Saturday, May 19, 2012

Affective Forecasting!

After trying to finish this since the mid of the past semester (thanks to my really busy schedule) I have decided to finally finish this post.

Affective forecasting is one of the most interesting topics that I studied about in this past semester. This could also be called one form of cognitive dissonance. To explain this, lets go to the fox and grapes story when the fox keeps trying to reach the grapes and eventually tells itself that the grapes are sour and moves on. Perhaps all our lives, we keep developing such little theories to help ourselves move on in life.

Research suggests that we are not the best at predicting our future emotional states. We are guided by our present feelings in deciding how we might feel in the future. These are best explained with examples. Ever since I learnt about this topic, every now and then I am reminded about how affective forecasting has affected me in life.

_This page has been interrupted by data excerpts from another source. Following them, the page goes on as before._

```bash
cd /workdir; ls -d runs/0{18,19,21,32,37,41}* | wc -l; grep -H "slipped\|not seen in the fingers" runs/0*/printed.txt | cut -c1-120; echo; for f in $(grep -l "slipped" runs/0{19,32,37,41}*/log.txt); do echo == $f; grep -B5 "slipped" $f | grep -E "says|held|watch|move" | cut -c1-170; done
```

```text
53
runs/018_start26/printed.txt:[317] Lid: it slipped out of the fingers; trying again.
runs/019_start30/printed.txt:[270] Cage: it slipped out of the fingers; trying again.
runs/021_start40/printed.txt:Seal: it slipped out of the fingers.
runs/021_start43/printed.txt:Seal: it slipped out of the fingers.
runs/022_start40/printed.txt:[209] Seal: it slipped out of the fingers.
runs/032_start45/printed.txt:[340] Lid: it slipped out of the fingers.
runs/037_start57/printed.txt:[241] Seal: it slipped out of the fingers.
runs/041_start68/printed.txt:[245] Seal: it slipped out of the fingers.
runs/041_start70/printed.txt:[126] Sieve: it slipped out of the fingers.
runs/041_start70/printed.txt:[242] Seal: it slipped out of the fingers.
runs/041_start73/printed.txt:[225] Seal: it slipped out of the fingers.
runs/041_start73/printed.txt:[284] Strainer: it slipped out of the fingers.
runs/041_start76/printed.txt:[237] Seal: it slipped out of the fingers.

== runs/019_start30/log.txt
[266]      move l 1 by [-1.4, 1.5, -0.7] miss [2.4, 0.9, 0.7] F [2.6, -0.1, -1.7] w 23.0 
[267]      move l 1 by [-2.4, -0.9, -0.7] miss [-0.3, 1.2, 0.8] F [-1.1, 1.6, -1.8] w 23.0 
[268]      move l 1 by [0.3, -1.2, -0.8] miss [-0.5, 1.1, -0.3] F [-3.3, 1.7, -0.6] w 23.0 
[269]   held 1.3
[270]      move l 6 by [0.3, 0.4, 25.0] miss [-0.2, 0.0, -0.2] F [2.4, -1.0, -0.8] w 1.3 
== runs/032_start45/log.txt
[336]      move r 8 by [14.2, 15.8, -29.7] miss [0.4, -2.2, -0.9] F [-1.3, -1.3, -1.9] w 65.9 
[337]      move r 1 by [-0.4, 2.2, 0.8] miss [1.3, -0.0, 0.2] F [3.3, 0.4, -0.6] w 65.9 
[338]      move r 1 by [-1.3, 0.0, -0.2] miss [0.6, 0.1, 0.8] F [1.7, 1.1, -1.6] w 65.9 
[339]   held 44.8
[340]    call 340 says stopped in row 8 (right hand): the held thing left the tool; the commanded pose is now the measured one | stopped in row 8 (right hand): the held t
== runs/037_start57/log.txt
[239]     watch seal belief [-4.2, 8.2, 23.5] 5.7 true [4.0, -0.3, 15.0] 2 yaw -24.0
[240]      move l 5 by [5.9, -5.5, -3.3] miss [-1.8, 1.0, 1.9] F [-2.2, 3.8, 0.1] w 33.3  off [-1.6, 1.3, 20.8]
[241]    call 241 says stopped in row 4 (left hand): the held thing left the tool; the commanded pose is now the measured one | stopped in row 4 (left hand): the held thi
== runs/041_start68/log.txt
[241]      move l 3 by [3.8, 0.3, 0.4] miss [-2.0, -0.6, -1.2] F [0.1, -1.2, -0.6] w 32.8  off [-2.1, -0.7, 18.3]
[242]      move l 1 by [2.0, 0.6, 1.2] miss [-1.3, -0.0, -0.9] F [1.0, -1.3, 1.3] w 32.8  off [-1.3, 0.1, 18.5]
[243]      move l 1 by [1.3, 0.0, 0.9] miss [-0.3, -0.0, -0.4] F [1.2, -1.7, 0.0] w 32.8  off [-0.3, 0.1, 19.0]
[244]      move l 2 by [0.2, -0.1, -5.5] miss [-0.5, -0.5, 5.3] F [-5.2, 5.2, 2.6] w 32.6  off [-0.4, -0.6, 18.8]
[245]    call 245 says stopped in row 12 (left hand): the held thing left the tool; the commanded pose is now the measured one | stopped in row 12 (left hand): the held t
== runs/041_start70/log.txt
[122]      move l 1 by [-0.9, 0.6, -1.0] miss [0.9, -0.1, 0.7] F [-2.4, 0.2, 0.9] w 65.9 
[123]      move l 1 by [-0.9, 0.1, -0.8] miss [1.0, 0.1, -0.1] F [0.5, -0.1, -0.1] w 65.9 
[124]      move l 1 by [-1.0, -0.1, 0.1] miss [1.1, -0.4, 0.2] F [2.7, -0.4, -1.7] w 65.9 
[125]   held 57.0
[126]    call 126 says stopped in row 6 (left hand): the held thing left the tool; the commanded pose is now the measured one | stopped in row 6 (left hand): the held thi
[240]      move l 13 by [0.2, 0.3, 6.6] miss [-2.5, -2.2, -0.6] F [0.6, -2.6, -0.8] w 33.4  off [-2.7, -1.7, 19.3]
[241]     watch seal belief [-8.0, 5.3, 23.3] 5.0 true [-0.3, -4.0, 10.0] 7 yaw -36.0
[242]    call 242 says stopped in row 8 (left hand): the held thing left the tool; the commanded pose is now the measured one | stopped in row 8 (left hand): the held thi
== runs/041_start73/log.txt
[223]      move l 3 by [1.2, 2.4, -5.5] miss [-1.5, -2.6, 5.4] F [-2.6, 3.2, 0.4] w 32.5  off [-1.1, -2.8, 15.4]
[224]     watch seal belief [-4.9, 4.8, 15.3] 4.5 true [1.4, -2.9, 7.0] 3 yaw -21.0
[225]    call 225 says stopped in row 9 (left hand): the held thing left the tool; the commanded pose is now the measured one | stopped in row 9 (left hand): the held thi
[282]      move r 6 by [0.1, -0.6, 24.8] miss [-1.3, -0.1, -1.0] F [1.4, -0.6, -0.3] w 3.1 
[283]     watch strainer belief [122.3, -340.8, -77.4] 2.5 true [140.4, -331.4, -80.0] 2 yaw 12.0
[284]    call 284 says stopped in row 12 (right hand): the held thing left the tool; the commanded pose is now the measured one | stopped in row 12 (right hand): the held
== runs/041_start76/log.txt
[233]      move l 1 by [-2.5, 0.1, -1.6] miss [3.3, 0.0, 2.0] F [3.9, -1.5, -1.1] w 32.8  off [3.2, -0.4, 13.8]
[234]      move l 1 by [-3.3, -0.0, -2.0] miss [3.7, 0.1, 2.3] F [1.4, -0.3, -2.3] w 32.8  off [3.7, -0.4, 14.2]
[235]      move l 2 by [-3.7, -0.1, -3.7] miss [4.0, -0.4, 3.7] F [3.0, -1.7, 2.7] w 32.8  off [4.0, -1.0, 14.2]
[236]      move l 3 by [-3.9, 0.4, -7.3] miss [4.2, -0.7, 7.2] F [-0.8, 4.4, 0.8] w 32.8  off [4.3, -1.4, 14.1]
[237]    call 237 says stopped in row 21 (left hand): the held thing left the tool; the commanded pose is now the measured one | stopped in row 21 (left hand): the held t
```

Take for instance, a romantic relationship. In my opinion more often than not romantic 'love' is a great example of affective forecasting. Perhaps when you fall head over heels in 'love' with someone you tend to overestimate your emotional feelings for that person. There are impact biases of such feelings. Or in other words we wrongly estimate our levels of future happiness. When in love, the first kind of impact bias is when you tend to feel that being with that person will bring you all the happiness you ever wanted in your life and that life without them would be impossible to imagine. A second bias is that when you break up with that person, you tend to underestimate your capability of resilience or in other words capability to get over the broken relationship. Research suggests that the first bias could lead to depression when you affectively forecast your future emotions and your expectations of the other unconsciously keeps increasing and there is a high probability that you might eventually feel that your ever growing expectations are not being met. While the second bias surprisingly works the other way around where you underestimate your capabilities and surprise yourself with respect to how you handled your break up. Of course there are exceptions to this.

These biases and affective forecasting are not limited to love, but love just in my opinion is an awesome example of affective forecasting. Other examples could include spending a lot on something that you think would give you pleasure but that you end up rarely using it. Even running after money or other hedonic pleasures are often a case of affective forecasting.

Affective forecasting can influence your life both negatively and positively. It could both help us move on in life by helping or depress us. Nevertheless, I believe affective forecasting offers an opportunity for companies to marketing their products better. I guess I would update this post after researching a little bit further about this.